Дженни коротко ему улыбнулась и снова обратилась к магазинам, пожирая глазами витрины. В каждом бутике продавались вещи только одного типа. В одном красивое белье, в другом парфюмерия, в третьем сухоцветы и экзотические растения, еще был магазинчик с дорогим шоколадом, красиво уложенным на изящных полках, потом витрина с дамскими шляпками, к которым как будто никогда не прикасались человеческие руки.

Ньюлэнд задержался, разглядывая витрины с перьевыми ручками и курительными трубками, а Дженни брела вперед. Она остановилась у магазина с женскими сумочками всевозможных цветов, казалось, они сделаны из очень мягкой кожи. Дальше шли золотые и серебряные сережки в собственных маленьких витринках, каждая пара смотрелась как произведение искусства.

Она обернулась, ища Ньюлэнда, и увидела, что он знаком подзывает ее к себе. Он не дождался ее и первым вошел в магазин дамской одежды.

— Выбирай все, что понравится, — сказал ей Ньюлэнд, когда она вошла, чуть громче, чем нужно, чтобы его услышала продавщица, которая тут же подняла глаза от кассового аппарата.

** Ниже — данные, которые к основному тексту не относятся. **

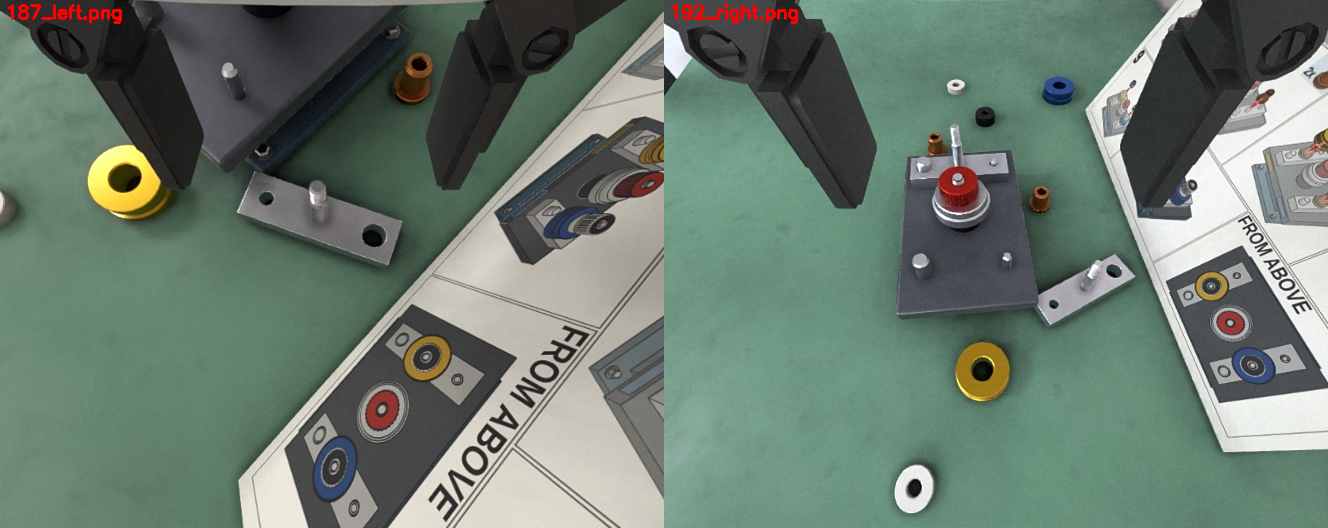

Ньюлэнд оценил женщину: стройная, хорошо одета, возраст чуть за сорок, всего повидала, но предпочитает держать себя в хорошей форме. Она производила впечатление заново отполированной старой мебели.

Дженни потянуло к стойке с красно-оранжевыми платьями. Она потрогала ткань.

— Мм, на ощупь приятная.

— Шелк, деточка, — сказал Ньюлэнд, воображая, как легко будет разодрать его на молодом теле, осторожно надорвав ровно по центру. — Отличный выбор.

К ним подошла продавщица.

— Я могу вам помочь?

— Покажите примерочную, — сказал Ньюлэнд, не удостоив ее даже взглядом.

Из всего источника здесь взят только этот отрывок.